It reduces affirmative consent to “pay attention to your partner’s stated wishes.” Which everyone already knows.
“A lot of women have made this complaint.”
I’m not convinced that this is the case.
I think this is all just moral signalling.
I base this on the way they instantly backtrack when you challenge them on it. Suddenly “obtain affirmative consent, always, at every step of all sexual encounters regardless of relationship status or experience with one another, or you are committing sexual misconduct of the sort that justifies expulsion from a university at the very least” transforms into “Well, it’s ok to obtain affirmative consent, if you’re not sure what someone’s thinking, and you should keep that option open. We only advocated this as a rule for colleges, not for other adult life, because college kids are young and hooking up and sexually inexperienced, and honestly, if the rule is violated in the context of a relationship no one’s going to report it anyway, so it doesn’t really matter, plus you have to assume the faculty enforcing these rules will use some common sense.”
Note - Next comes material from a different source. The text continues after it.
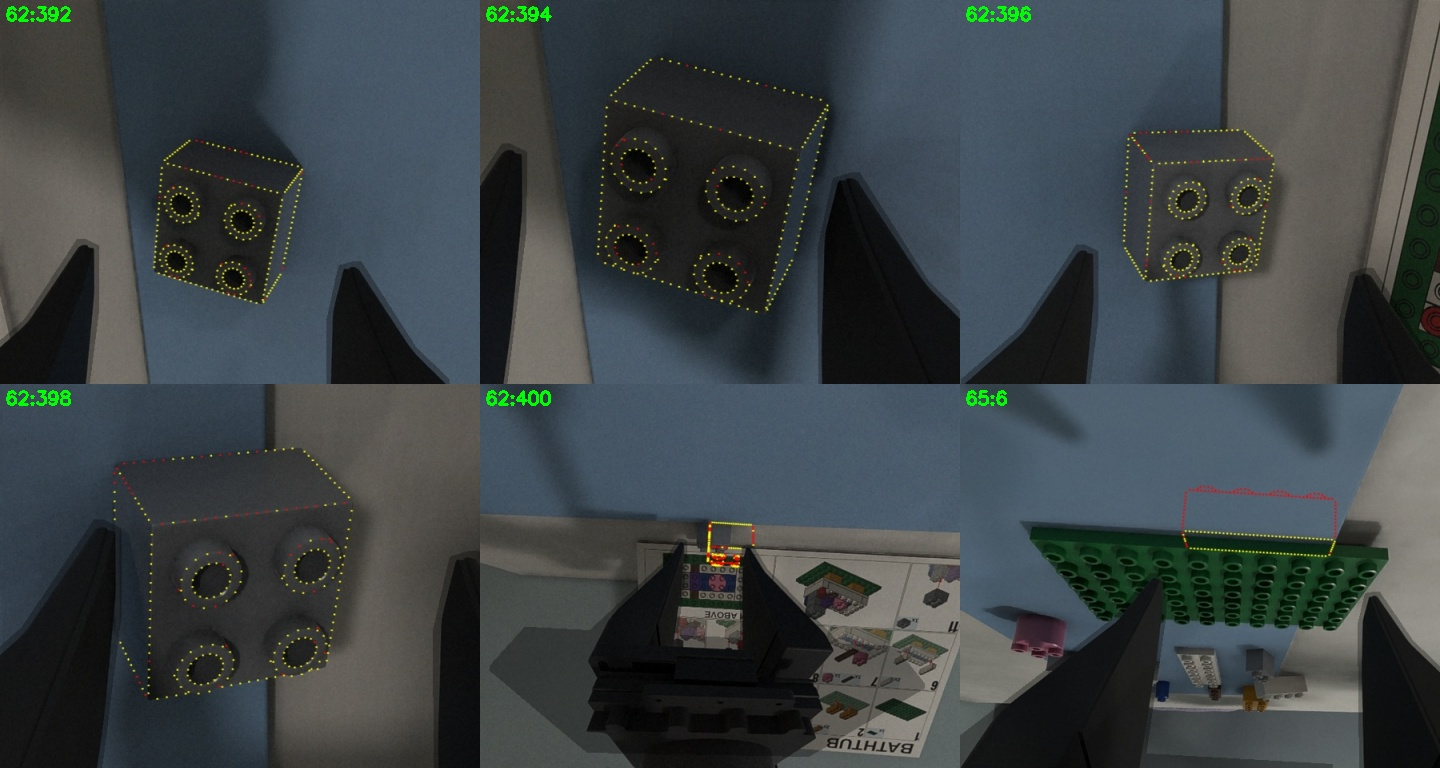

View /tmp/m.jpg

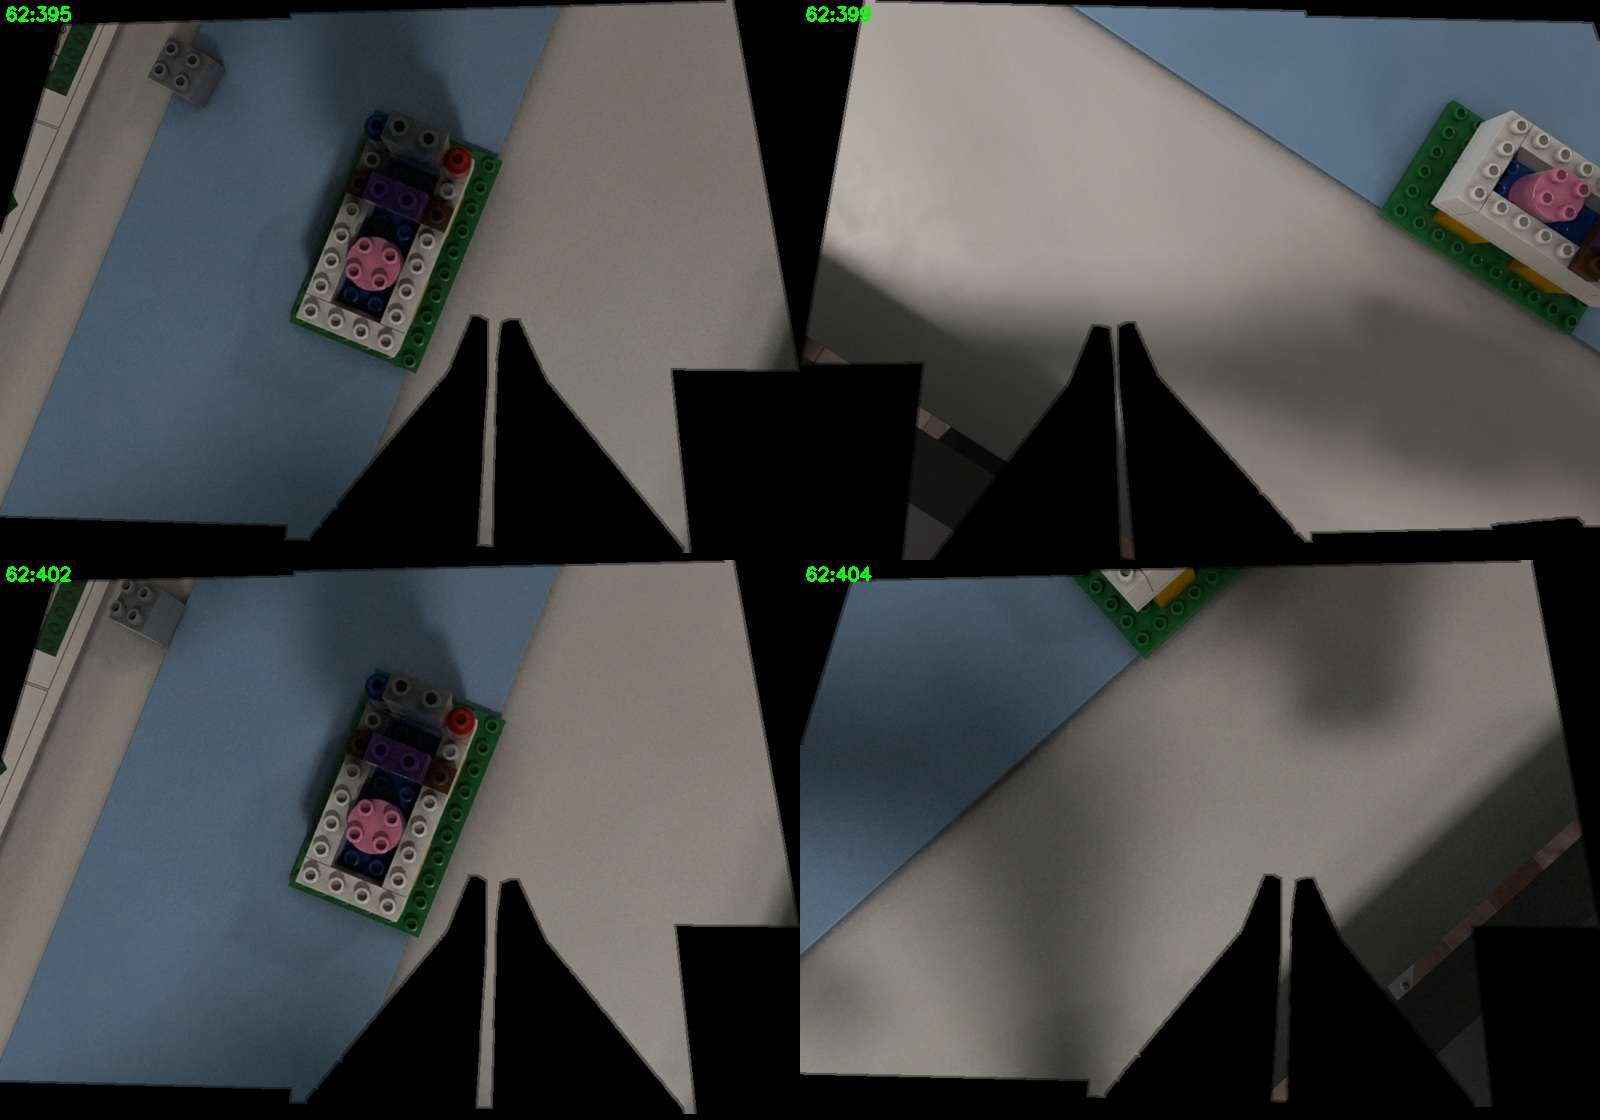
If someone brings up a hypothetical scenario of, say, two people making out topless, and one slips their fingers into the other’s panties, causing the other to tighten up uncomfortably at which point the first withdraws their touch, apologizes, and asks to talk about it… the affirmative consent advocates SHOULD say that the toucher should be treated as committing a serious consent violation the likes of which should lead to discipline or prosecution. But they never do. Ever. Because no one believes this stuff. They believe things adjacent to this stuff, and signal.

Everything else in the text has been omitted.